13. Keeping in view the facts and circumstances of the case, it cannot be said that the petitioner was bound to be given a fresh opportunity to again commit some mistake and a perusal of the order passed by the Appellate Authority shows that he was also found carrying 5 spring leaves, for which he was given an opportunity to reply and he replied to the allegations vide his reply dated 24.9.2007. It is, therefore, clear that show cause notice was issued to the petitioner, who replied to the same, which reply was not found satisfactory and the order of termination was passed as against him, which was upheld by the Appellate Authority after due application of mind and it cannot be said that the said order suffers from any infirmity.

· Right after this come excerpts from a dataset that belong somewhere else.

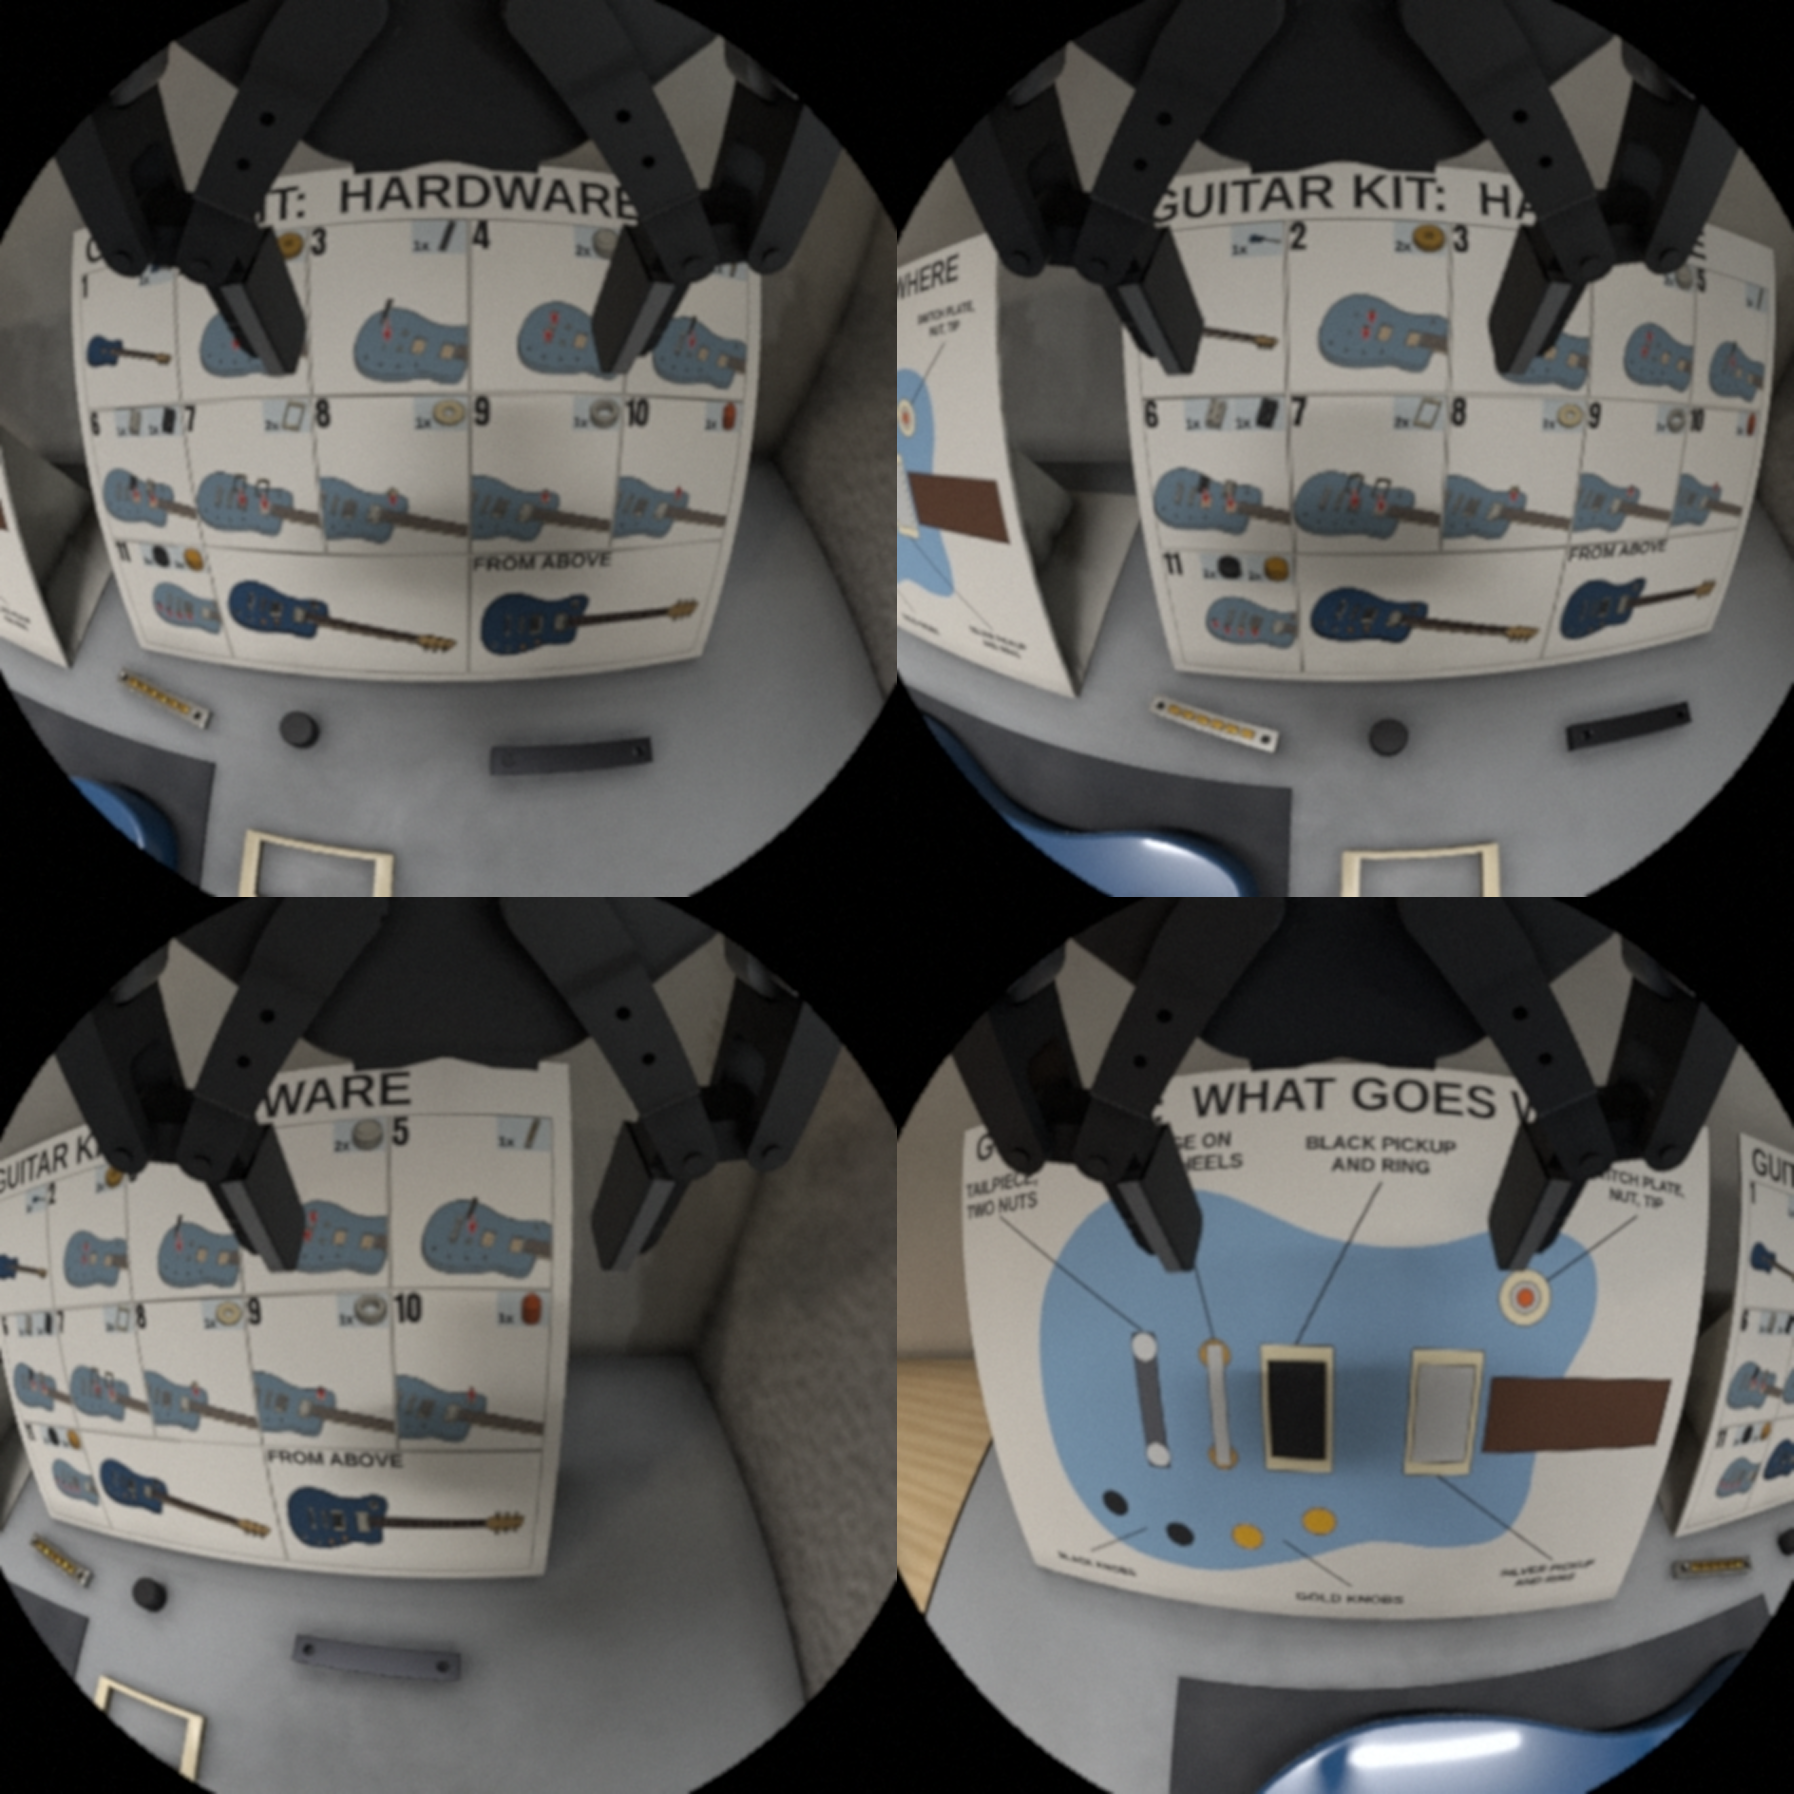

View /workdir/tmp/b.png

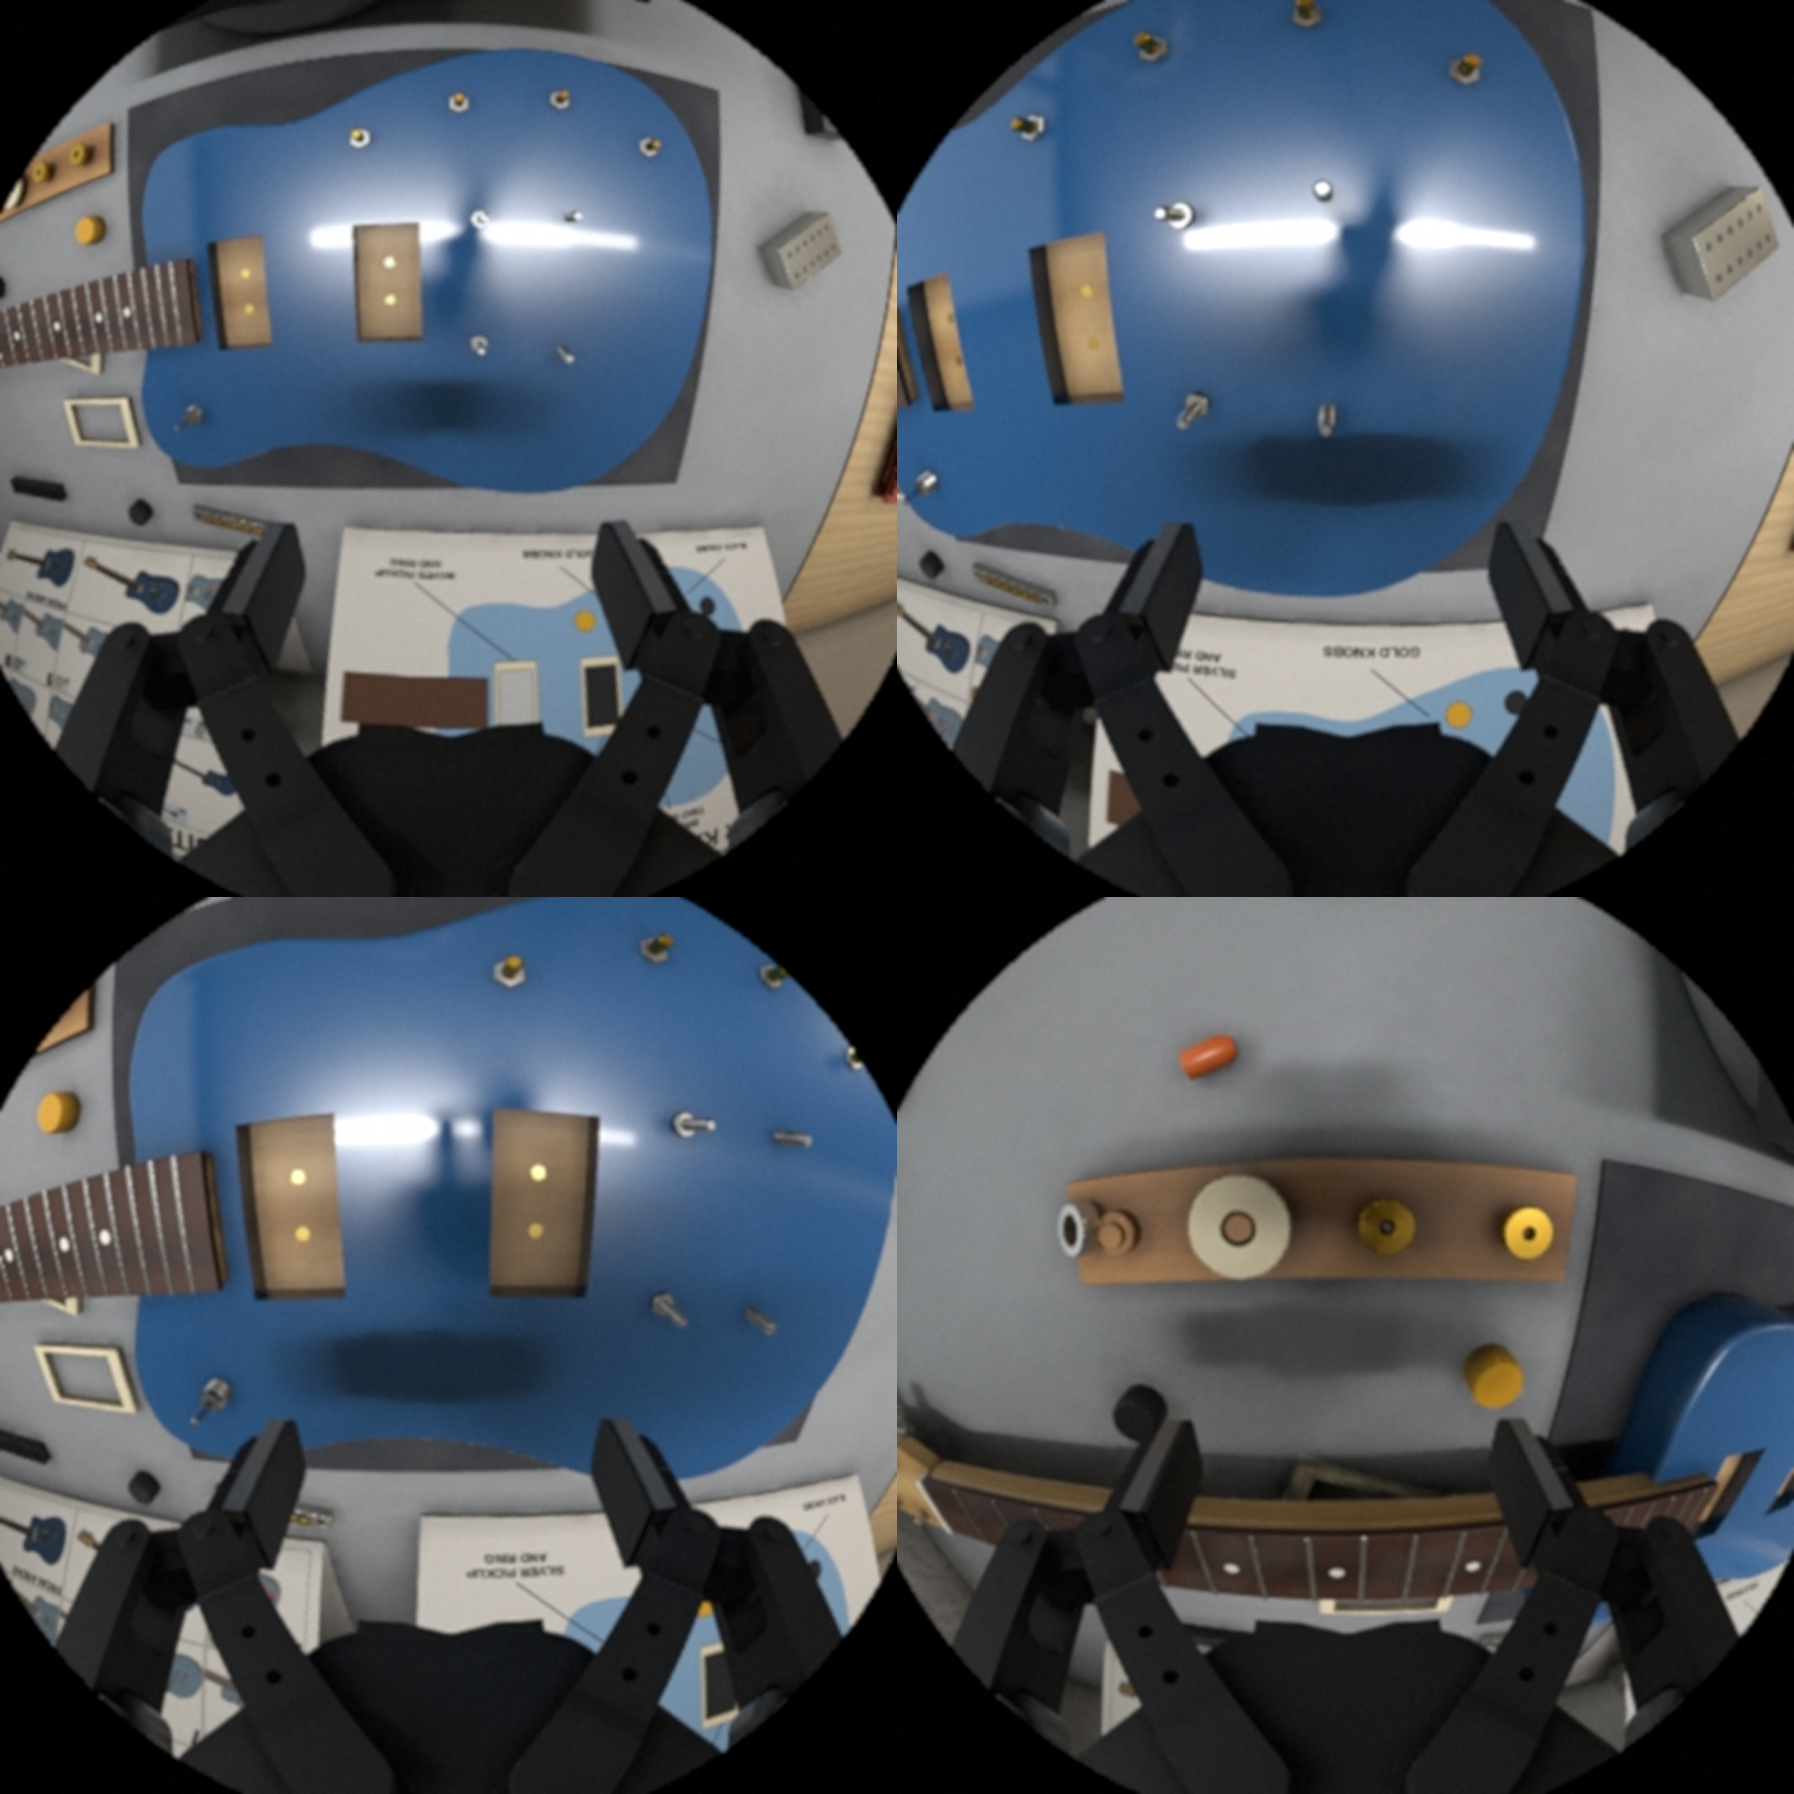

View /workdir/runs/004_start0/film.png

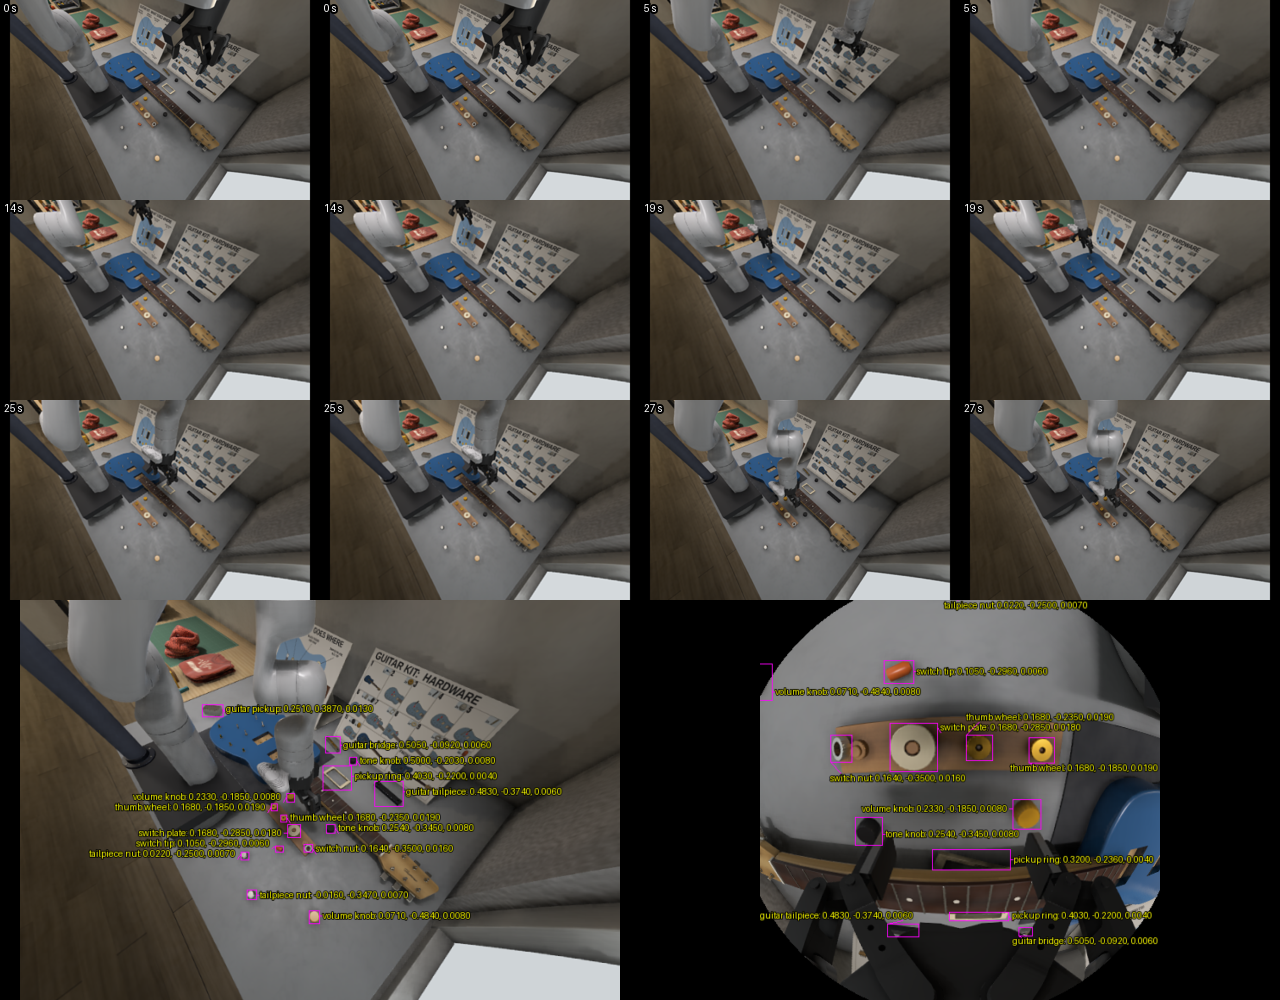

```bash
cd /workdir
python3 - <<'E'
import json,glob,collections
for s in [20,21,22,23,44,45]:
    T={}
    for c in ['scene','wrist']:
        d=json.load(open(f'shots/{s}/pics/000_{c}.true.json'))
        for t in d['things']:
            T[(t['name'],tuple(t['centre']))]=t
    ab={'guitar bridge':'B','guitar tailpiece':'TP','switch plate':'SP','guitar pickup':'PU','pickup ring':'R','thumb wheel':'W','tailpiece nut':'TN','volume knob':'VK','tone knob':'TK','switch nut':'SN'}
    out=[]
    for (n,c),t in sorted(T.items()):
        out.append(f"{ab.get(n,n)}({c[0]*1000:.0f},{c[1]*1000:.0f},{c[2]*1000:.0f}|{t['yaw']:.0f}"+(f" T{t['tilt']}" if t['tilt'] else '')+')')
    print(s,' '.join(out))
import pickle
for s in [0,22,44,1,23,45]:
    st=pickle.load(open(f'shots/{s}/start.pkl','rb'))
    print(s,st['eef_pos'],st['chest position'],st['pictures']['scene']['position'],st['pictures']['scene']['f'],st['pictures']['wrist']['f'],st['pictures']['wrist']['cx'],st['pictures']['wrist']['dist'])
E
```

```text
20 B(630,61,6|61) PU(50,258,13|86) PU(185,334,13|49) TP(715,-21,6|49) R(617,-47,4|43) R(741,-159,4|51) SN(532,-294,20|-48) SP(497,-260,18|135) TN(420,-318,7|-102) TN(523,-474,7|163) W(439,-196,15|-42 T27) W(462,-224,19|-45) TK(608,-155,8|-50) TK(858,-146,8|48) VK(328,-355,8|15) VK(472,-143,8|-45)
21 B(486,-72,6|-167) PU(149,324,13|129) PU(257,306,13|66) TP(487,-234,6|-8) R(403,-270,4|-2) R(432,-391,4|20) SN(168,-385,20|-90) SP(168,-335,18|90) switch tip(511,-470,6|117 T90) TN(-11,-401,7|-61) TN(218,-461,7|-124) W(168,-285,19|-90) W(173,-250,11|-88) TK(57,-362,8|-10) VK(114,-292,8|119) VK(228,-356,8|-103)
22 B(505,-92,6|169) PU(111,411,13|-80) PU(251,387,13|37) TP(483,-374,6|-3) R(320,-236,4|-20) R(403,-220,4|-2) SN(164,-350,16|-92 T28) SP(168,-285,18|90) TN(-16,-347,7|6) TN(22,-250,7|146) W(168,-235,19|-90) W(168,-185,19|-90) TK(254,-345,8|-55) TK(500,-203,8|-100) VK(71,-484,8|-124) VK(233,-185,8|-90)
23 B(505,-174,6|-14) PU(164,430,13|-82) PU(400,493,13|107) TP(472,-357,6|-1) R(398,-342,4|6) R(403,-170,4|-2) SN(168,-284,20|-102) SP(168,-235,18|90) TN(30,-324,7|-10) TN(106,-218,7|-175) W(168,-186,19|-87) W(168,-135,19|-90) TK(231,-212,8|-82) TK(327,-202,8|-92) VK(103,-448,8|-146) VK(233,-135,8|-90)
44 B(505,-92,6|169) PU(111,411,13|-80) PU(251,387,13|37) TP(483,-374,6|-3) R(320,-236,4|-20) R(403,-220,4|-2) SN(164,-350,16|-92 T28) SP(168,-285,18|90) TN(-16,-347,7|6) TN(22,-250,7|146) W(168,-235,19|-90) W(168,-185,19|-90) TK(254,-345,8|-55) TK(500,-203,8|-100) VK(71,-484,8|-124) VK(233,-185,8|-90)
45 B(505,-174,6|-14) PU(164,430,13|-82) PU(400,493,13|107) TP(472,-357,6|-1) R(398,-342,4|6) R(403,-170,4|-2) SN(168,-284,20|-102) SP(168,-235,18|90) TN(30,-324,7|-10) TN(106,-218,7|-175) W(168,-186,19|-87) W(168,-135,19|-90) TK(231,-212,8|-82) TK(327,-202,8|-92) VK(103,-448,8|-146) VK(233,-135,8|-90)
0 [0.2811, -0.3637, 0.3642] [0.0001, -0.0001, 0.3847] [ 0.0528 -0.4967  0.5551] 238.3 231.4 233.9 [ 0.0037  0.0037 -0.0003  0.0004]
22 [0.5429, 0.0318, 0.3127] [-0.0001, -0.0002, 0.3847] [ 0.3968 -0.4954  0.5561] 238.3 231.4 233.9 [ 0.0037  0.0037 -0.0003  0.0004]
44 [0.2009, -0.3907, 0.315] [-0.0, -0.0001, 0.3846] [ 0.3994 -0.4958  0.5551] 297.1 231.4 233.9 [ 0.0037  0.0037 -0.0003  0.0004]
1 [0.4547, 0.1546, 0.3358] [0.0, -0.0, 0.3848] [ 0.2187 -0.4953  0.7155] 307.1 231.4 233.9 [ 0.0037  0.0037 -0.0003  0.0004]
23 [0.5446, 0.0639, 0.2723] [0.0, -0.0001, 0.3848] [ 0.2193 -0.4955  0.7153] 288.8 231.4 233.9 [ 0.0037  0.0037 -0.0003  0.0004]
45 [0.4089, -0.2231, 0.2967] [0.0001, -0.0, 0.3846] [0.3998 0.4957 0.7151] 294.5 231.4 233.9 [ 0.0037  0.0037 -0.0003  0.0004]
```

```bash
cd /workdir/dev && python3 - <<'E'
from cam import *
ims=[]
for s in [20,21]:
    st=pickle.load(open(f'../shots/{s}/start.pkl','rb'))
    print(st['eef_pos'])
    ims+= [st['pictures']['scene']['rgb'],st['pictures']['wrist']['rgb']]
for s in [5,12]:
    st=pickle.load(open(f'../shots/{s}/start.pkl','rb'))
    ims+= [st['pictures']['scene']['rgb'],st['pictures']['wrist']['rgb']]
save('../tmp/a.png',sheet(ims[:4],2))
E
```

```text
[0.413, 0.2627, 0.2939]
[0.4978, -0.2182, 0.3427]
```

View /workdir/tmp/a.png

14. In view of the above discussion, we hold that there is no merit in the petition filed by the petitioner which is liable to be dismissed and the same is dismissed accordingly. However, the petitioner has also prayed for the relief of payment of wages for 66 days for which he had worked. In this regard, a perusal of the reply filed by the respondents shows that the payment of compensatory leave already stands made to the petitioner on 6.12.2007 vide receipt Annexure R-1, placed on the record with the reply. It is, therefore, clarified that the petitioner is not entitled to any other relief, except that in case the payment in question has not been made for the period the petitioner had worked or he was on duty, then the same shall be made to him by the respondent Corporation within a period of four months from today.
15. The writ petition stands disposed of accordingly.